Madam, - I had occasion to write to this page some years ago (March 2nd, 1998) in support of some of your readers who were making a plea for a permanent memorial to Francis Ledwidge at the Irish National War Gardens, Islandbridge. I am delighted to announce that, following a lengthy campaign, such a memorial now exists in the form of a plaque, commissioned and sponsored by our Society.
To all save their families, the 50,000 Irishmen who died fighting the Germans and their cohorts in the first World War are today forgotten, written out of history. Their names are unfamiliar to the general public.
But there is one name we all know: that of Ireland's most renowned poet and soldier, Francis Ledwidge of Meath, who was trained in Inchicore at Richmond Barracks. Ledwidge will represent these men, giving them a voice, and that is why, this is not just a plaque to him, it is a plaque to the Irish at Gallipoli, to the Irish at the Somme, to the Irish wherever they have fallen on behalf of Ireland, as represented by the poet and his works.

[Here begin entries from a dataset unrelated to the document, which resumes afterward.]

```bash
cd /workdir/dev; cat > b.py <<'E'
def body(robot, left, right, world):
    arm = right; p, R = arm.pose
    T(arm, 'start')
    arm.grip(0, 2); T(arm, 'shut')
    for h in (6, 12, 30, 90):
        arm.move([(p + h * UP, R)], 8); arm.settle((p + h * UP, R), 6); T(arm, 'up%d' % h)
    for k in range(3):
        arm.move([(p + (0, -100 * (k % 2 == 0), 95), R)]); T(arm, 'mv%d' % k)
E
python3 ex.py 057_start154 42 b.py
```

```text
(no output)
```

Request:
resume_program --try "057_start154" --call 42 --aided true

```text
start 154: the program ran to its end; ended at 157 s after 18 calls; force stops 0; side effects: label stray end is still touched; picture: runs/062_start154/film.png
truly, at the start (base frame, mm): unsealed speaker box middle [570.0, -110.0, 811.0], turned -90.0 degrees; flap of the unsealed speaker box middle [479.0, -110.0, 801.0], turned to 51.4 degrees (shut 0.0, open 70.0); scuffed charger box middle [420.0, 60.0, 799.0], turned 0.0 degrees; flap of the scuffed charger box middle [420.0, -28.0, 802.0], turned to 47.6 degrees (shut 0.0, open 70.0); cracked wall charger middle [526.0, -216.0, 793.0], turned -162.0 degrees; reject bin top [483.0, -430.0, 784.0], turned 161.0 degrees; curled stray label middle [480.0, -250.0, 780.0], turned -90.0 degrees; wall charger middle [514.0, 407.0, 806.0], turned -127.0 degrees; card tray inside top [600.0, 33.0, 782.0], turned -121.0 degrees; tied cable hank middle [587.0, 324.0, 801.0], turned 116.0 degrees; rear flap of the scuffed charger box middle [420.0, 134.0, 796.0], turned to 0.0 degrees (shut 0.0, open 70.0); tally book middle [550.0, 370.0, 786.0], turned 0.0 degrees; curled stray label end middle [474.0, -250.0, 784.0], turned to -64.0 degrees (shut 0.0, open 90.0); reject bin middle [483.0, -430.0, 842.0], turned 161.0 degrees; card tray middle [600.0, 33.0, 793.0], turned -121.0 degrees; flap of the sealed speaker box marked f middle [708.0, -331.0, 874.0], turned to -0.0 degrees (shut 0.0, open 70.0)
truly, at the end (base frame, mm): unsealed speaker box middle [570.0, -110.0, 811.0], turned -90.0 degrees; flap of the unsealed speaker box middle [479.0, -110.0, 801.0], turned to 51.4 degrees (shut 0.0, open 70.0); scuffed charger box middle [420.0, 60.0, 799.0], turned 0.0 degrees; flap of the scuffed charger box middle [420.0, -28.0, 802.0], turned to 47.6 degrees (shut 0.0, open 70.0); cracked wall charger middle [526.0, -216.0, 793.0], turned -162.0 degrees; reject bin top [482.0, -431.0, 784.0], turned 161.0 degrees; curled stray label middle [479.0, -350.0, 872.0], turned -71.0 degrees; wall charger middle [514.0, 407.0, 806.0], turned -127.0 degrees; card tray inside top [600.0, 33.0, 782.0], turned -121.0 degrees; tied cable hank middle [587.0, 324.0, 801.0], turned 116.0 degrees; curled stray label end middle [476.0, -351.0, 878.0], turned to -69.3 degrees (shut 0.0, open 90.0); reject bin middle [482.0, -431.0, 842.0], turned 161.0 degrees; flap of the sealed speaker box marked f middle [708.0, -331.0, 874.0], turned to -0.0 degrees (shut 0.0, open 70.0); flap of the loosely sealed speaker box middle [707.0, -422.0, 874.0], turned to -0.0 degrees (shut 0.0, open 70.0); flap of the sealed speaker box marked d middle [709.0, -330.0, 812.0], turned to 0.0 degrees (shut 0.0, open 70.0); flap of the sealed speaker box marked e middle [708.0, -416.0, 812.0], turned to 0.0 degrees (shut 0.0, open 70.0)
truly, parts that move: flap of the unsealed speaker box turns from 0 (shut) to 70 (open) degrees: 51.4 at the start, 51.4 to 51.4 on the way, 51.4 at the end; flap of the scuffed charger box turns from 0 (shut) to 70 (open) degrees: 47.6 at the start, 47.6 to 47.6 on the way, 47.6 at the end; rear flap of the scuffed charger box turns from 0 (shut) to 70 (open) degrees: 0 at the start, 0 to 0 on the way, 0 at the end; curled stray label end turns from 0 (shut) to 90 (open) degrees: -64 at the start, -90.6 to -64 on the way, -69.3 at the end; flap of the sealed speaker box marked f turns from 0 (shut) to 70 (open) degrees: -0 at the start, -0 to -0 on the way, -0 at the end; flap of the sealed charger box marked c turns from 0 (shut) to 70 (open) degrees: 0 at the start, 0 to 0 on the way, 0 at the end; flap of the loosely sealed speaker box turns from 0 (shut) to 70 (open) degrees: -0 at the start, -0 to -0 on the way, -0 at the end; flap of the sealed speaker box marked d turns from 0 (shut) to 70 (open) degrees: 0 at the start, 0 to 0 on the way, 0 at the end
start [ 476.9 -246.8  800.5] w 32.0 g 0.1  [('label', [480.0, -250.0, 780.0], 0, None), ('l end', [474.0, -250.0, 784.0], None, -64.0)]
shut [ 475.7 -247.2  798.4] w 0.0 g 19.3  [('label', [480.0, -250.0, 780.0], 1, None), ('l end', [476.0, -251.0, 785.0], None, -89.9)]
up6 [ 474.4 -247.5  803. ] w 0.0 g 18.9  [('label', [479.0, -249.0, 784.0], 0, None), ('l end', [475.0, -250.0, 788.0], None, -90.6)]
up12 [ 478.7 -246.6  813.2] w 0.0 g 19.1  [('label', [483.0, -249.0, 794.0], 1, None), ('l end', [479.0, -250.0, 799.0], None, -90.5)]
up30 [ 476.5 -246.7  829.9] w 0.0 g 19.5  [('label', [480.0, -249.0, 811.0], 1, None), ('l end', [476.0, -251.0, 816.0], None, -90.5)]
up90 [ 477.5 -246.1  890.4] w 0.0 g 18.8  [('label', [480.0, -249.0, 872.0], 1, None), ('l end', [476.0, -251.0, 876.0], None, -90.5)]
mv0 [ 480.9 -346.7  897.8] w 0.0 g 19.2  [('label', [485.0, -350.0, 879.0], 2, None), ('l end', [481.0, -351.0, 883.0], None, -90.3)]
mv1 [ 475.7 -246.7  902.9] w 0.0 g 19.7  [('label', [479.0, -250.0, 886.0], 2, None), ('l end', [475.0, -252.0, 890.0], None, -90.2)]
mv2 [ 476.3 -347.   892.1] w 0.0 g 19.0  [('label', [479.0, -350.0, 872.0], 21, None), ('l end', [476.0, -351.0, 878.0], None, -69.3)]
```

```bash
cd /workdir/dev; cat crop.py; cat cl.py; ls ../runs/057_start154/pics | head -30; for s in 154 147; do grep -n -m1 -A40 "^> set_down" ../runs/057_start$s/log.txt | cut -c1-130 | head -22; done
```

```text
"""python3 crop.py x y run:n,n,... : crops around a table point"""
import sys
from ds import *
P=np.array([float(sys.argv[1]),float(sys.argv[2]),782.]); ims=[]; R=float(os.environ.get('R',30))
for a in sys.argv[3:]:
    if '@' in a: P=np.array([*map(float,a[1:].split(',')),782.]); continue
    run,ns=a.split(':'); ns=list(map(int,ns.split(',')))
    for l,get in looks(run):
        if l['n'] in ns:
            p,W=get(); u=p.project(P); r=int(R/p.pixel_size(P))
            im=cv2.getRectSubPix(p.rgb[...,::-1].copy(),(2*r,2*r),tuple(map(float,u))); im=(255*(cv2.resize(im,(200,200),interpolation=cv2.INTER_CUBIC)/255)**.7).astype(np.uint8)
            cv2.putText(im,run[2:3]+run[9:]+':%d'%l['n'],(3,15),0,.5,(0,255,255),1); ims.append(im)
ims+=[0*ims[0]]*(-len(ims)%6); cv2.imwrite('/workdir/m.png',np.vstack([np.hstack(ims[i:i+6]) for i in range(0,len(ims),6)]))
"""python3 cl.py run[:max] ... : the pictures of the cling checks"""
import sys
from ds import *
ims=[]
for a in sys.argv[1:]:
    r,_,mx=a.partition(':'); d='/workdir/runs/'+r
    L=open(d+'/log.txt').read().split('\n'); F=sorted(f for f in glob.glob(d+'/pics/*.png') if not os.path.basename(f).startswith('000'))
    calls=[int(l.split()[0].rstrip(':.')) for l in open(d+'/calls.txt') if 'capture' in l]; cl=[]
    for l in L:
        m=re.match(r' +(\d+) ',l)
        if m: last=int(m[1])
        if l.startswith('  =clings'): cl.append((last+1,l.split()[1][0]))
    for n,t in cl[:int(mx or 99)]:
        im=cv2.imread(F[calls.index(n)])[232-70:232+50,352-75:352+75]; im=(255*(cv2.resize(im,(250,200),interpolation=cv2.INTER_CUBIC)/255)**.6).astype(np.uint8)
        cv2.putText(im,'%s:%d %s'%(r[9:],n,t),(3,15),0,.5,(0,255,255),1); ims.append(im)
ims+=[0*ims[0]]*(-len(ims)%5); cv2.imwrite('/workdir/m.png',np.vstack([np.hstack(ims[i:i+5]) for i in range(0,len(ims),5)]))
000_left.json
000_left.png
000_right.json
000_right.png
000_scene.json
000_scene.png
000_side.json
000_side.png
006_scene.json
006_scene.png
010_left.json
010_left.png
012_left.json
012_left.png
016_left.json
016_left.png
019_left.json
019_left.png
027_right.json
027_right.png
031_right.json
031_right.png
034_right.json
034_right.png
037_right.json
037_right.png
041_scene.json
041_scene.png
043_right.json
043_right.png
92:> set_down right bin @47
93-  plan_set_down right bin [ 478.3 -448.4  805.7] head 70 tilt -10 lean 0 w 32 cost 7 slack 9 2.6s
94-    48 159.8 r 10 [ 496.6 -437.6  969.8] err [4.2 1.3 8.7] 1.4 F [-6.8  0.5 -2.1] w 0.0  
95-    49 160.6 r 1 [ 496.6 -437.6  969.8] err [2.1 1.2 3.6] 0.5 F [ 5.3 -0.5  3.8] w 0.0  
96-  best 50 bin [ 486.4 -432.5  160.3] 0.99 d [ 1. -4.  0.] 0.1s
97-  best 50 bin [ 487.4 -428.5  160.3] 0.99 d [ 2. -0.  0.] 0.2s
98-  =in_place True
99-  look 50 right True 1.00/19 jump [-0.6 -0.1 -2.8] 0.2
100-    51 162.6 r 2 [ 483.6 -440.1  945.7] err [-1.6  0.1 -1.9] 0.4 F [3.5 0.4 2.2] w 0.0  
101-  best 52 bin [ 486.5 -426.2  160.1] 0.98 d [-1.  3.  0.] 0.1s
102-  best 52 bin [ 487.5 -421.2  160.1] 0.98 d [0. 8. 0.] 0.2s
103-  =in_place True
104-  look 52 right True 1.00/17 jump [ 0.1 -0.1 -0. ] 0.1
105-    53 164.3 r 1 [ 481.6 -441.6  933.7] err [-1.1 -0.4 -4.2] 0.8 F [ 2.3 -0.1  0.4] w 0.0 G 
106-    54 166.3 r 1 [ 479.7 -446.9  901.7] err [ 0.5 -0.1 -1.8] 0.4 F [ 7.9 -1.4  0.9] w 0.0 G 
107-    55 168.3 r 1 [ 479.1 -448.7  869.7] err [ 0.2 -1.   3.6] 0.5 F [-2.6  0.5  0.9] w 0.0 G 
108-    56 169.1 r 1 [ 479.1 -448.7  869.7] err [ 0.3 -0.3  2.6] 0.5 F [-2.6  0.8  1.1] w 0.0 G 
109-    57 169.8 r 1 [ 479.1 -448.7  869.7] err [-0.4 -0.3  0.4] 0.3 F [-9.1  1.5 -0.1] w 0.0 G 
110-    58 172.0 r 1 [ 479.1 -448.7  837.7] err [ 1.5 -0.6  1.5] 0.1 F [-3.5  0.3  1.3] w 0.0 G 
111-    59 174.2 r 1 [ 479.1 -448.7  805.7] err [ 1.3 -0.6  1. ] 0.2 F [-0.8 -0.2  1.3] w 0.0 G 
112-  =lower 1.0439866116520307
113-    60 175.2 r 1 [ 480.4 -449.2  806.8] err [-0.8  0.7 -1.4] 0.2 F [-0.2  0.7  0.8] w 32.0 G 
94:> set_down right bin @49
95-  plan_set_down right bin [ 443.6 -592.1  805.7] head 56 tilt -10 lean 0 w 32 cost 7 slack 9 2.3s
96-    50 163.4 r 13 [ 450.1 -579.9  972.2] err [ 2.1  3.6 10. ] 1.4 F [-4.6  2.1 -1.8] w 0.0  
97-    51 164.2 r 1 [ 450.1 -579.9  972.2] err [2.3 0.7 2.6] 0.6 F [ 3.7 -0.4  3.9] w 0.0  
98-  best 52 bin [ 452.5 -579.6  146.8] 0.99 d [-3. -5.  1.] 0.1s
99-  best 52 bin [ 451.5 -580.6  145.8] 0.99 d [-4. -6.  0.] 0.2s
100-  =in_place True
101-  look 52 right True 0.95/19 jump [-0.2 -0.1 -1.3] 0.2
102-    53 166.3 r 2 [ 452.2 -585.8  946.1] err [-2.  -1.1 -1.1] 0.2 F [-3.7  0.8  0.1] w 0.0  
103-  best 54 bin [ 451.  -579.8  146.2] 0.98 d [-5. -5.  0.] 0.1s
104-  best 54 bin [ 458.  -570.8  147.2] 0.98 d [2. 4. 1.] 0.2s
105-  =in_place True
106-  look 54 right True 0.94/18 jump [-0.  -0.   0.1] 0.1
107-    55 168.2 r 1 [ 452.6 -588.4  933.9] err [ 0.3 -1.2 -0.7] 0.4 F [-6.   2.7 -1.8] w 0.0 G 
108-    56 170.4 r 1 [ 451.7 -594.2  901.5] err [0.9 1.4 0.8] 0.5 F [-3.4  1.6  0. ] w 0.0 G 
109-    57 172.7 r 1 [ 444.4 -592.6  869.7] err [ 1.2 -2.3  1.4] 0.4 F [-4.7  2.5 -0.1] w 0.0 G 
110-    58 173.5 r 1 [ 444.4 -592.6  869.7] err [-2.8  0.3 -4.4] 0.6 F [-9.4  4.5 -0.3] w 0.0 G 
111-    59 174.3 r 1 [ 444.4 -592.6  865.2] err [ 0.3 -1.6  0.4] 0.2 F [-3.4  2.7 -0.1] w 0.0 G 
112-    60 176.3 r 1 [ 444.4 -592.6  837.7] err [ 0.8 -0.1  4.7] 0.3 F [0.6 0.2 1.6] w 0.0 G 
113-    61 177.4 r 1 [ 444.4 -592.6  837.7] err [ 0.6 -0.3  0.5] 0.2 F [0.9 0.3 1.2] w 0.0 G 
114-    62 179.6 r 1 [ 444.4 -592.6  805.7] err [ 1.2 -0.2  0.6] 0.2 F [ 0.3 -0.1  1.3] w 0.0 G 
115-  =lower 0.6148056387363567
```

The Minister of State for the Department of Finance, Mr Tom Parlon, will formally unveil the Ledwidge Plaque at the Irish National War Memorial Gardens, Islandbridge, Dublin, on Thursday, February 3rd at 4 p.m. For further information please contact 085 142 5752. - Yours, etc.,
LIAM O'MEARA, Chairman, The Inchicore Ledwidge Society, Emmet Crescent, Inchicore, Dublin 8.